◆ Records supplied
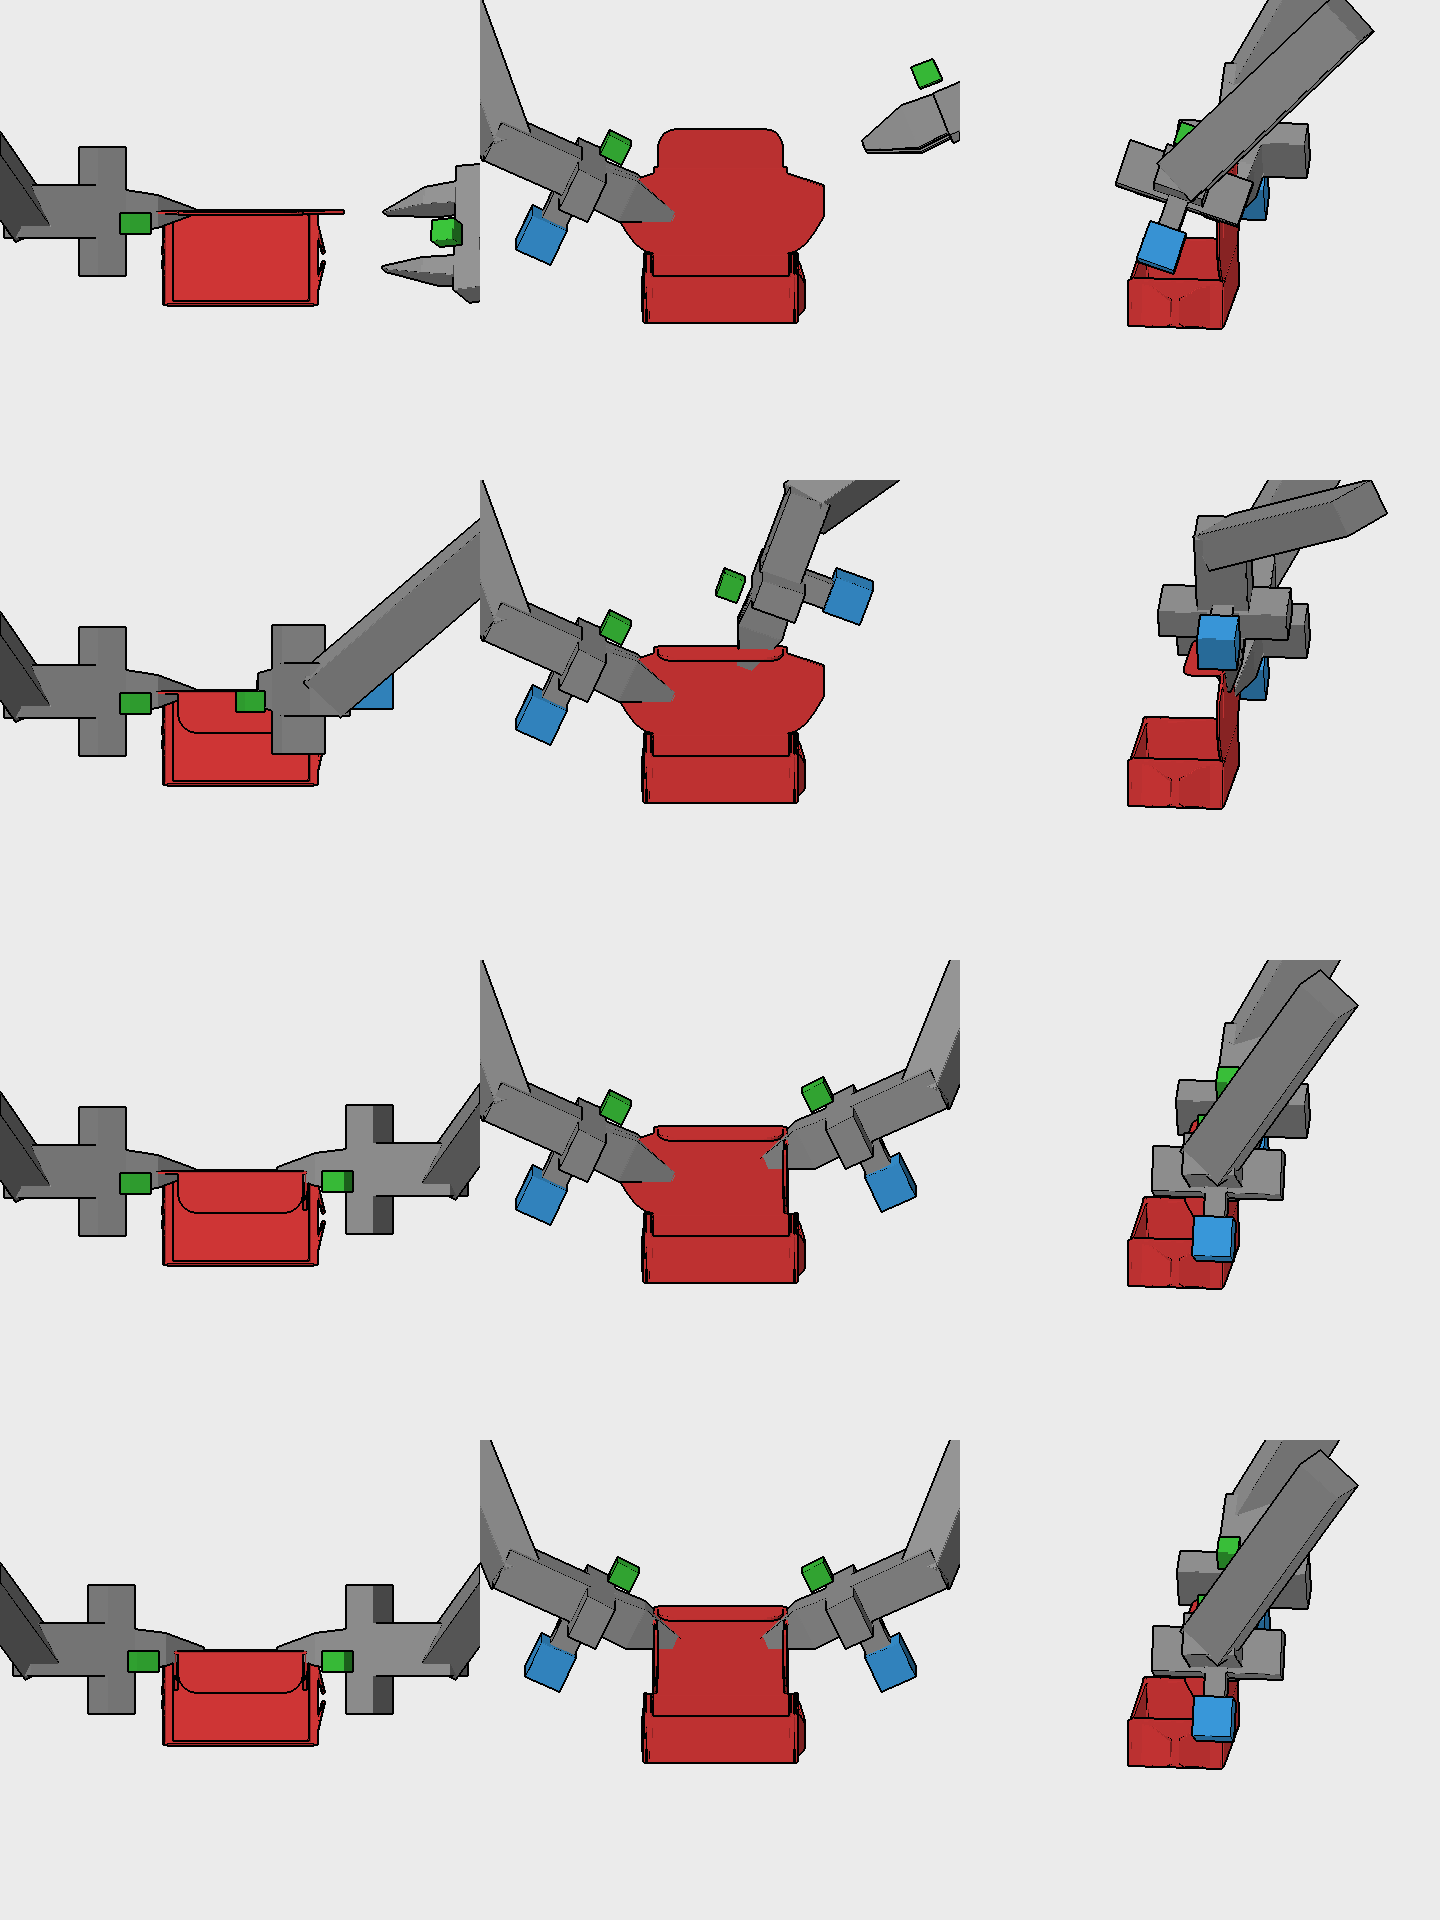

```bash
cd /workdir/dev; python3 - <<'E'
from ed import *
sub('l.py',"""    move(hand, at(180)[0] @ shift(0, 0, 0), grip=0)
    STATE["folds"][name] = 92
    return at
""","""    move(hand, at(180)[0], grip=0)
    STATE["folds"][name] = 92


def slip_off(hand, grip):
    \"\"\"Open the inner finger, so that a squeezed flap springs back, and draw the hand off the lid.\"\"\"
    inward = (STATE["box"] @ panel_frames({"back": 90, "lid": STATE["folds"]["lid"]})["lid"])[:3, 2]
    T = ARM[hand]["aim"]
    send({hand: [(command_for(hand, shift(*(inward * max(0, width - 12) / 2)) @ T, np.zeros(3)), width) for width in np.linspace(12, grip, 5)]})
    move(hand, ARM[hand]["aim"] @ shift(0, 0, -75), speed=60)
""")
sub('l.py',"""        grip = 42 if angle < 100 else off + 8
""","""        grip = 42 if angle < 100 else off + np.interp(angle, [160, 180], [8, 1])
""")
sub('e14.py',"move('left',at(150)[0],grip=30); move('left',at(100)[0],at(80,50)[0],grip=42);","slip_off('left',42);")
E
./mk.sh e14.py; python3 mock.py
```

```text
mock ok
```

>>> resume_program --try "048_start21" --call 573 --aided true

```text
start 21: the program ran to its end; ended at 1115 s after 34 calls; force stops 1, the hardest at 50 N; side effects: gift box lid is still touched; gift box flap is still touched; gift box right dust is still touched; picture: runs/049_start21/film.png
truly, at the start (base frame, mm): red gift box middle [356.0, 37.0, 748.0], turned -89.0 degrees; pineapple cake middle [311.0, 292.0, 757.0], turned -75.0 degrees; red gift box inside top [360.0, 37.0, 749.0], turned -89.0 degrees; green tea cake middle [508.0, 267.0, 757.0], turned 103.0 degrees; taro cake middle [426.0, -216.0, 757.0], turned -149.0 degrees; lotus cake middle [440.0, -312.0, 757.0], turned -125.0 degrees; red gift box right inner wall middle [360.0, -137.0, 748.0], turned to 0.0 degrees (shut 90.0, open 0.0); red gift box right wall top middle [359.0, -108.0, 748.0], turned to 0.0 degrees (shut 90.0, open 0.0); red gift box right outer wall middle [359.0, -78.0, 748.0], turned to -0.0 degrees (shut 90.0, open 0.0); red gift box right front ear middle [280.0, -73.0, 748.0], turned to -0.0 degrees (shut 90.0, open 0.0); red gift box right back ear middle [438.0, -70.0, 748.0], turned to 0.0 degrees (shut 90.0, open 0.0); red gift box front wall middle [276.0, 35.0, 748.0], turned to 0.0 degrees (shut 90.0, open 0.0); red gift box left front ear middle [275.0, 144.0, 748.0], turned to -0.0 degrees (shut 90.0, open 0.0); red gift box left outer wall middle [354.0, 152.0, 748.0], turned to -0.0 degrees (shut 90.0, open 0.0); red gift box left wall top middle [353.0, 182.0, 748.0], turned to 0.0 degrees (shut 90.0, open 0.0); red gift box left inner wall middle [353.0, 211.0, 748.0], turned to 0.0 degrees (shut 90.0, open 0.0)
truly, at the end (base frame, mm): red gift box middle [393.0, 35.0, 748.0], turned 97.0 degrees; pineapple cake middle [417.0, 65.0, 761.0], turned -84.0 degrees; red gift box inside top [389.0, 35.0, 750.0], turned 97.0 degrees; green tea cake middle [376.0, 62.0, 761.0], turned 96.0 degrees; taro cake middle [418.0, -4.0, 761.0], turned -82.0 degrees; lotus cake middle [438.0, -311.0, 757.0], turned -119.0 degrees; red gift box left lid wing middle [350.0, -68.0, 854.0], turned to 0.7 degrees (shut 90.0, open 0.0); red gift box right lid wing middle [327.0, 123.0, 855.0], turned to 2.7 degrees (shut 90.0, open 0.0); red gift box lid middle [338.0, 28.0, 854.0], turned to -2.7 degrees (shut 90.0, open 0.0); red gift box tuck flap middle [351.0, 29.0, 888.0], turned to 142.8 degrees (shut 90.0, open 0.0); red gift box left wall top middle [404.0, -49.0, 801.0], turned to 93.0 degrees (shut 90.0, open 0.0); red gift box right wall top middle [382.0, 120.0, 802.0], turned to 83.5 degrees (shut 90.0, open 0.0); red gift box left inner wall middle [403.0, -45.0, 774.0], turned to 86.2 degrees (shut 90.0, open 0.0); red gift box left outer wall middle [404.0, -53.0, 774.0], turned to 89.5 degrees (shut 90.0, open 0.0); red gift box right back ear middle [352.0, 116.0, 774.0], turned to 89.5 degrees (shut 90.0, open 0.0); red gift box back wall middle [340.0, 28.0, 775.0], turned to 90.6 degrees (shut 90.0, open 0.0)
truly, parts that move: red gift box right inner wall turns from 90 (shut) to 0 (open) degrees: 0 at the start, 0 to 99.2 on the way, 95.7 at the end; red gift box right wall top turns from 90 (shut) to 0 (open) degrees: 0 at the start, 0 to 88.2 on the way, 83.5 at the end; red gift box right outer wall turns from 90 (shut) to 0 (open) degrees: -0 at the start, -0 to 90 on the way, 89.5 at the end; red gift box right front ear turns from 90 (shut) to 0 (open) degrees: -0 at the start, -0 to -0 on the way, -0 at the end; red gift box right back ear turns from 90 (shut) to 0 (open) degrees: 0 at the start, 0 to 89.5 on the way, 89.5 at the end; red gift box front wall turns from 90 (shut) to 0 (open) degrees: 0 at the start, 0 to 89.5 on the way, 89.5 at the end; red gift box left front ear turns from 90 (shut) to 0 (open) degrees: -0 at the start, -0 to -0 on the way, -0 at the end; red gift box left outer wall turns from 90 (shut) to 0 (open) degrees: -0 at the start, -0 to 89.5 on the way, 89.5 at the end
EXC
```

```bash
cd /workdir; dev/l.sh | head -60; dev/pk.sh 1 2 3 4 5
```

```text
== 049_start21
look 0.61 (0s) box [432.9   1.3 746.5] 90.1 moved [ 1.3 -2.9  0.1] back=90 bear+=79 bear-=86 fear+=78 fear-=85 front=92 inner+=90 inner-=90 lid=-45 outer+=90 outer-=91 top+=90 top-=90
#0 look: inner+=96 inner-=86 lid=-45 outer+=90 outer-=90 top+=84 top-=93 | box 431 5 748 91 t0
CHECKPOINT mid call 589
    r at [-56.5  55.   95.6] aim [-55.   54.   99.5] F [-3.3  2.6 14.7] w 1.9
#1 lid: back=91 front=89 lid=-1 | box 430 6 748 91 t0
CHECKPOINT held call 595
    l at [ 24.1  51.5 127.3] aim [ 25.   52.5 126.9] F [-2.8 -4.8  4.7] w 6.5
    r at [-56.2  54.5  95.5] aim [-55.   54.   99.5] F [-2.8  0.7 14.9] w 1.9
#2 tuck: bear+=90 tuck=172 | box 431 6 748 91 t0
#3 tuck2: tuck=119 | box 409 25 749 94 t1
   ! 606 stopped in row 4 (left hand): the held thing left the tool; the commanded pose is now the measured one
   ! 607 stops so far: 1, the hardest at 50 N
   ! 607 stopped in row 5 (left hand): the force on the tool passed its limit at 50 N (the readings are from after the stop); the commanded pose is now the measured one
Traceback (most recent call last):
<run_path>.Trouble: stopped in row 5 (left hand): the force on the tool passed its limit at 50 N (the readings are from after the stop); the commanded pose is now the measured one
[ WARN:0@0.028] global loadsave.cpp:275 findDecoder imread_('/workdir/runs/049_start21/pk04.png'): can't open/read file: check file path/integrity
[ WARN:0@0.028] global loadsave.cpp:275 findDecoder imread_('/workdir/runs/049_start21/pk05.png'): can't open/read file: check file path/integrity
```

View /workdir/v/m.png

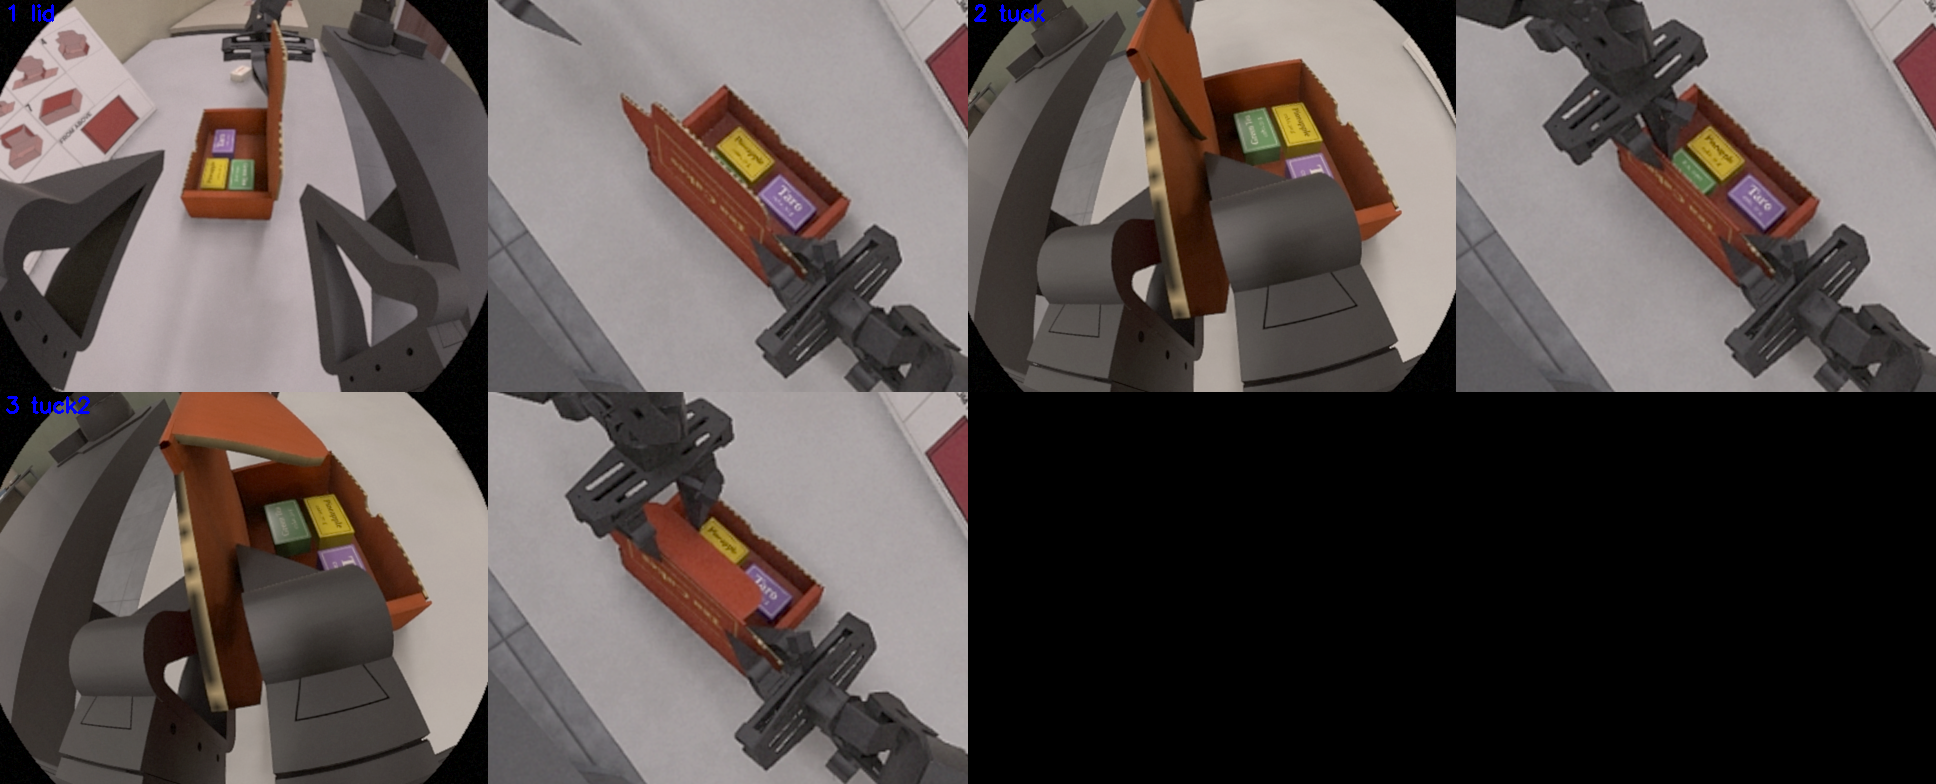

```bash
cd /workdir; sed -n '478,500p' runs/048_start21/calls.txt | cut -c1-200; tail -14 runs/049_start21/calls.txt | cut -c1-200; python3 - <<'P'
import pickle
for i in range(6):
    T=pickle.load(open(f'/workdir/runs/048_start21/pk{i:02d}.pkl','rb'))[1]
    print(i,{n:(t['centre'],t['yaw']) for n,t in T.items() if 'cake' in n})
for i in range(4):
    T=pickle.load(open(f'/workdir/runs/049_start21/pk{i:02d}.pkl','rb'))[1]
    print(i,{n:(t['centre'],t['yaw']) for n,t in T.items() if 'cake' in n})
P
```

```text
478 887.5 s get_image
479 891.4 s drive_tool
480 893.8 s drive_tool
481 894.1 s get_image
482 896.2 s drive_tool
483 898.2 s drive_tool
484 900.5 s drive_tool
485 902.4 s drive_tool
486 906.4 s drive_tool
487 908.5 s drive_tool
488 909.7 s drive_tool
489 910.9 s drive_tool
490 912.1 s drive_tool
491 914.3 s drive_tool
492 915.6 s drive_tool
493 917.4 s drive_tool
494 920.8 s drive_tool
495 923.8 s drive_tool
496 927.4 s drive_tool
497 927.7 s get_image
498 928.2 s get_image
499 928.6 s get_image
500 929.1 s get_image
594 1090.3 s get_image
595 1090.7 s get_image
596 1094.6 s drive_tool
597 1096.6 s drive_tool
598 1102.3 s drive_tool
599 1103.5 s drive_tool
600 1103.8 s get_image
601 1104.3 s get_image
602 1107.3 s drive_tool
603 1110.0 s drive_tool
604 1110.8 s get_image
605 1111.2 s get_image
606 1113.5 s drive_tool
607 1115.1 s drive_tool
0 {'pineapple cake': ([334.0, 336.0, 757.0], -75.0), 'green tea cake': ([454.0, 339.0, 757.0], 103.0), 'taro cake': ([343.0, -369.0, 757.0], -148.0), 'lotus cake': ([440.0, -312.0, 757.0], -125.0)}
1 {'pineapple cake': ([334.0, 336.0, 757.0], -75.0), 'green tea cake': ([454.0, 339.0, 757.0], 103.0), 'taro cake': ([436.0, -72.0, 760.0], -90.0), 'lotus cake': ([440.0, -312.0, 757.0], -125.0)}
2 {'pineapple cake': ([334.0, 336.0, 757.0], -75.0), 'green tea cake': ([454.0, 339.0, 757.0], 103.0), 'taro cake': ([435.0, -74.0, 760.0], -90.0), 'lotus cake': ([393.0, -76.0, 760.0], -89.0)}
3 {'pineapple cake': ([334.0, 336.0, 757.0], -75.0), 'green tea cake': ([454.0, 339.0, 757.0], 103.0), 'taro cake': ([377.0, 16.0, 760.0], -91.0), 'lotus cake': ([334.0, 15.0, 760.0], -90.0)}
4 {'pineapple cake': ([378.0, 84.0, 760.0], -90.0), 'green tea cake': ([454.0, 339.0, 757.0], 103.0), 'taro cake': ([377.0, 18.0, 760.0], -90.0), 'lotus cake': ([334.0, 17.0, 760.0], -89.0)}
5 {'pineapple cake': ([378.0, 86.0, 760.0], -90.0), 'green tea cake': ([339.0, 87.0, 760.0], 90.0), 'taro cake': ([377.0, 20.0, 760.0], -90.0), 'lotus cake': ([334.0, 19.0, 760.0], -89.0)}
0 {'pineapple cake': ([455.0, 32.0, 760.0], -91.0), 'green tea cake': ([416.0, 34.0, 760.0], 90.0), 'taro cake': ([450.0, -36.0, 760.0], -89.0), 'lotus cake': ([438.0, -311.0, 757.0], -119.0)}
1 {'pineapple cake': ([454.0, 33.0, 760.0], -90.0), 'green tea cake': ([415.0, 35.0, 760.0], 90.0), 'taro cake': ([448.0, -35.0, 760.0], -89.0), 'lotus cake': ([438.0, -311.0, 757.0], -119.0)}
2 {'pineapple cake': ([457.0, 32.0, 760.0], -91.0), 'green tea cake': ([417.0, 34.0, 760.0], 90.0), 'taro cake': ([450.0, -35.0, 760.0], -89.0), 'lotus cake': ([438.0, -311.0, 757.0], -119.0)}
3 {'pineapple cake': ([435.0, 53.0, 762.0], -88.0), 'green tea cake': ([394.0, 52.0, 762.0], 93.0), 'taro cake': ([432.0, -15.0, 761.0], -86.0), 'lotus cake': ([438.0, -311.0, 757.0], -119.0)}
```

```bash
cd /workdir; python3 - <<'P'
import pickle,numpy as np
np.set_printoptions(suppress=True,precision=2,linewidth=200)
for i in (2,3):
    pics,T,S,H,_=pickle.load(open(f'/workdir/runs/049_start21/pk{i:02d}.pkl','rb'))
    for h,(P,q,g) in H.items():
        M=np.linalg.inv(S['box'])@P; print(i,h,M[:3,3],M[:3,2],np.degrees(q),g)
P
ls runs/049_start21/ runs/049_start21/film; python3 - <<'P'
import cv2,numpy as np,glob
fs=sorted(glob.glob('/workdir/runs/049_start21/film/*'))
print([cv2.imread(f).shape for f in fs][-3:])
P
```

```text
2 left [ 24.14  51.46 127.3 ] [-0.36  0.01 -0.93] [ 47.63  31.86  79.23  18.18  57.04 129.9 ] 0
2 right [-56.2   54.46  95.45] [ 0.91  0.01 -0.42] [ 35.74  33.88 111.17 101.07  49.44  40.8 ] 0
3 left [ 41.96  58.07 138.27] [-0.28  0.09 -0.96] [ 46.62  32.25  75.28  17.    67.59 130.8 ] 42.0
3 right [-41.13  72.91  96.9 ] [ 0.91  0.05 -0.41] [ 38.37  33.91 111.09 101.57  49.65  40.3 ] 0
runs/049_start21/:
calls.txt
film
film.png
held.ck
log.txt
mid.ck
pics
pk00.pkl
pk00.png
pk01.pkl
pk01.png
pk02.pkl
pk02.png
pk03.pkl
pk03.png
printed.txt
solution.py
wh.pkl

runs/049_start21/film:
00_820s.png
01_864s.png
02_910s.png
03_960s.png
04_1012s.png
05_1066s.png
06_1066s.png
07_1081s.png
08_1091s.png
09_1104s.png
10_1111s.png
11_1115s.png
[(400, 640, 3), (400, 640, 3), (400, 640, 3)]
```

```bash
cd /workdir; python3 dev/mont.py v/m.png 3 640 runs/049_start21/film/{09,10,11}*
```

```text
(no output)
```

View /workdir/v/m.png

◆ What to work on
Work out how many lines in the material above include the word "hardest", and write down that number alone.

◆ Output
2